Parker talks about the script supervisor examining the time length of the story of the script but also the time length of the script itself, i.e. the projected runtime of the movie:
“I time the script, basically, I act it out alone… and then I will time every single scene and then give that over to the producers and they will decide whether anything needs cutting. They may say, ‘Oh, it’s too long’ and go back to the writer and say we need to cut here and there and things will get changed.”
Alessandra brings up Parker’s work on Edge of Tomorrow, an action-heavy movie, and asks about how she determines length for a passage of action. Parker reveals that “sometimes you will get a page that’s a one liner and it will say something like ‘battle commences’… It may only take you five seconds to read that, it’s not going to take five seconds in action time so what I tend to do there is go back to the director and ask, ‘How long do you think you’re going to want this to last for?’”
“The actors always want to know where they are at a particular time, so I keep a tag on that… I will have that in my breakdown: you’ve just come doing such and such, you’ve just had this conversation with so and so… because we just shoot so much out of continuity.”
“They also need to know the action that they did in the last take… we do another take, a different shot… [the actor] can repeat the same action [as in the previous take].”

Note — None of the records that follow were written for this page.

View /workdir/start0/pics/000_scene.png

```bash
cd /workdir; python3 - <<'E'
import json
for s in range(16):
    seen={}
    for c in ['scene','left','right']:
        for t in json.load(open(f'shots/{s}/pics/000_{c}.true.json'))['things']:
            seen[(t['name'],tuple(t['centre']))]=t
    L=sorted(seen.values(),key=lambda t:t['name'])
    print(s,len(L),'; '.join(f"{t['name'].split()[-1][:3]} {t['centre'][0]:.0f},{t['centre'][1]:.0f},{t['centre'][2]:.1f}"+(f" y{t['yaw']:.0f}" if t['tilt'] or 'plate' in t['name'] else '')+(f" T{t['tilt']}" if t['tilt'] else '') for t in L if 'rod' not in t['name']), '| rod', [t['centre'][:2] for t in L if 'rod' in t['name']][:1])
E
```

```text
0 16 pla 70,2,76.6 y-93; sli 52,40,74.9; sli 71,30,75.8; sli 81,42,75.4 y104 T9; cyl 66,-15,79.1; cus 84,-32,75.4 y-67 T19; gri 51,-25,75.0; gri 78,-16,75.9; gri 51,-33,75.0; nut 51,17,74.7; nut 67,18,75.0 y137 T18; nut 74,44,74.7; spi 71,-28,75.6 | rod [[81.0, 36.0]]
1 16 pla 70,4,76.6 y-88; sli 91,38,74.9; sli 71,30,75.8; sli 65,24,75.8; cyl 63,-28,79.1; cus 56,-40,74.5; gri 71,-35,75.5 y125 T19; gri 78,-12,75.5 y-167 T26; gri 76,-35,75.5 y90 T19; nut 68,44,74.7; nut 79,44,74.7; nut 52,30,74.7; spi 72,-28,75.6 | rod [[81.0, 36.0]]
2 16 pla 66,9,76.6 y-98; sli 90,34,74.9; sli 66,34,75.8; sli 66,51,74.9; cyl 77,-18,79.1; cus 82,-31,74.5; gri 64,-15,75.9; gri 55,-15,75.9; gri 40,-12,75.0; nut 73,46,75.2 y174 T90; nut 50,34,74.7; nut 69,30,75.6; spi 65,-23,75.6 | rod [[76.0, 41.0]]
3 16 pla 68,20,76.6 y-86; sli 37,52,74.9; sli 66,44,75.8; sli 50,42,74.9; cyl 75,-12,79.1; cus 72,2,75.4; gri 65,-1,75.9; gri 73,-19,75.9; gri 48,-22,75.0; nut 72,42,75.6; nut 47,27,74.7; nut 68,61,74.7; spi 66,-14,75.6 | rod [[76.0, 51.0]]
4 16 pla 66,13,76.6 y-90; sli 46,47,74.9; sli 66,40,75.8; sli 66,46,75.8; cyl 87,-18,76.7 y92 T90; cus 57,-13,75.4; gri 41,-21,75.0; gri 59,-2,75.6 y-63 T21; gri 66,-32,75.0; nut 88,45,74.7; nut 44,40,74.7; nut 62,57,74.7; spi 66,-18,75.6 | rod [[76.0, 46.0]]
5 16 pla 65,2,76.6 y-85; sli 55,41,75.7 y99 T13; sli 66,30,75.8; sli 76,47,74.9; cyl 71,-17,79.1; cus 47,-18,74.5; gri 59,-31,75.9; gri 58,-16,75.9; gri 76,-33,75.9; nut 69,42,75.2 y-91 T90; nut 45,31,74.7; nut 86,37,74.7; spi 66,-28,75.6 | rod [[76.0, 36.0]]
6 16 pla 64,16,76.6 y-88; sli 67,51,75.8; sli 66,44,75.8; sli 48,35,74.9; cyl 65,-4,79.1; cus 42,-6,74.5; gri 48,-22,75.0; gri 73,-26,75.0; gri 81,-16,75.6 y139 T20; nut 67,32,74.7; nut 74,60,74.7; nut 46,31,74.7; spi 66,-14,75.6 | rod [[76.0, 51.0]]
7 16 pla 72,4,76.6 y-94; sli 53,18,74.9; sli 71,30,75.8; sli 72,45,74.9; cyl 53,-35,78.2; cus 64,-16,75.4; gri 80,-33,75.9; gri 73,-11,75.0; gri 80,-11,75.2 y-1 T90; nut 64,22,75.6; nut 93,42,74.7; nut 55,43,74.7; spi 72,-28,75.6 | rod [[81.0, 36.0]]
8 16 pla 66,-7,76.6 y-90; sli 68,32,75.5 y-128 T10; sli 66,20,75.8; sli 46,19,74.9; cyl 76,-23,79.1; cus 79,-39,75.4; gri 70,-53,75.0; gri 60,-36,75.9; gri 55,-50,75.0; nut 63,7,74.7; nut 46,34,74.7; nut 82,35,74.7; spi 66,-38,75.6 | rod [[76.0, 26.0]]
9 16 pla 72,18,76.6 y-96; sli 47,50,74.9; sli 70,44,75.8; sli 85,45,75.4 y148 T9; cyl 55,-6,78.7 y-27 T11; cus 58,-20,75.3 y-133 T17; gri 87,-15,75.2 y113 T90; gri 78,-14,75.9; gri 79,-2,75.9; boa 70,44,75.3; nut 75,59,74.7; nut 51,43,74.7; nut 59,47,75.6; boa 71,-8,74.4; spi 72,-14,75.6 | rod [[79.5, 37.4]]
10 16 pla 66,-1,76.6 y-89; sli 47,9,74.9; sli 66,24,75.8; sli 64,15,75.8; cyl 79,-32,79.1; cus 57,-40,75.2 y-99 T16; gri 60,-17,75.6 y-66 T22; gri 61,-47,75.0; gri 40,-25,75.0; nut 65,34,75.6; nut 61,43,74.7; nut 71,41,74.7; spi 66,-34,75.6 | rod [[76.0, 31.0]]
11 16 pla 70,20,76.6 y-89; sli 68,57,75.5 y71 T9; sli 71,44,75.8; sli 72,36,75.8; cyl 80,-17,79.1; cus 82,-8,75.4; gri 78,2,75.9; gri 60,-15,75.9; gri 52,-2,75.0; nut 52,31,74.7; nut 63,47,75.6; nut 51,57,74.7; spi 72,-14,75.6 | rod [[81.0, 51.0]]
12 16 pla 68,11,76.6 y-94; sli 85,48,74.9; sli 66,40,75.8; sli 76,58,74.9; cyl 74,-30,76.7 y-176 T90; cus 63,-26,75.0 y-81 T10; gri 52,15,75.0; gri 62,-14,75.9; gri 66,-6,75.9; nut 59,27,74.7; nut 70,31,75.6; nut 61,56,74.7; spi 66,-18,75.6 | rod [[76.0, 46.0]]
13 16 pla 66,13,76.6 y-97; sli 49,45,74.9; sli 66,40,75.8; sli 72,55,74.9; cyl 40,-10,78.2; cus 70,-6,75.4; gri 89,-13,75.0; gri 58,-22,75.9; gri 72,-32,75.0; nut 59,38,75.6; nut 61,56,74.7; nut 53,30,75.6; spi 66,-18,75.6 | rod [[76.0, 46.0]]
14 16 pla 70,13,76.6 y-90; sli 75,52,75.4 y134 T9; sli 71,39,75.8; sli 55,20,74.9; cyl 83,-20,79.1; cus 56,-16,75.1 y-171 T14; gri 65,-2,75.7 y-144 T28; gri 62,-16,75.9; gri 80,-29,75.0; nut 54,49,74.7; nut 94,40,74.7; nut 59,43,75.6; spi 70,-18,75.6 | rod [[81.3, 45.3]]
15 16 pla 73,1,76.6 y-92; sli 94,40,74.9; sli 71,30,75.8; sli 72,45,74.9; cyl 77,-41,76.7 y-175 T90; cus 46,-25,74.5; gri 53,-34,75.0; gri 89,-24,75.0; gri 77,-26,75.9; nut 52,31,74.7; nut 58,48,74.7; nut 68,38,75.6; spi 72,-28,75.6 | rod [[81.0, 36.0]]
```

Sylvia also details that the script supervisor keeps track of continuity for makeup and costume. “Say somebody gets injured, and they have a scar, how long that’s going to last for, when it’s going to disappear. Things like that are very important so that you don’t have this awful situation where someone’s got a scar and suddenly it just goes… hopefully you see it disappear gradually over the timespan.”
“I do have an attention to detail because that’s what I do in my job. Having read so many scripts, that has been an education. I’ve learned a lot about structure. As a writer, I still don’t really know a lot of things about structure. I’ve learned that just from reading scripts every day for the last twenty years or so… Even the bad scripts that I’ve read have taught me something.”
Parker talks about times when she’s had to perform her job even with a script that may need a lot of work:
“When I first started out, I did a lot of really low budget films… a lot of them were of the horror genre because people think they can write horror. I think it’s an actually very difficult thing to write and to write well…”
These low budget films that she worked on “were just so badly written. The characters were just like paper cutouts, they weren’t flesh and blood… they would just say things that were just ridiculous… and I’d point things out… and I’d be told, ‘Oh, don’t worry about it.’… I just think you shouldn’t underestimate your audience and [you should have] things make sense.”
Parker points out that writing is a very lonesome job and they need to take into consideration that the script isn’t just for one person but ultimately for many people. Even if you, as the writer, read your script and think, that works for me, bear in mind that “when you take [the script] out onto the set and it’s looked at in a different way, it may not sound as brilliant as you thought it did… a table read is just the best thing, it helps everybody.”
“One of the things that always strikes me is the pace of the script. If I’m reading the script, and I’ve got through about fifty pages and I suddenly realize I’ve got another fifty pages to go, then I know something must be wrong… It’s with pace, that’s something that I watch out for.”
“I watch out for things that clash, things that don’t make sense… I know this sounds very petty, but is something that’s actually important: You may have a script that says interior, bar, day. And then in the dialogue, people are referring to night, and you’re thinking hold on, it’s supposed to be day… I always watch out for things like that.”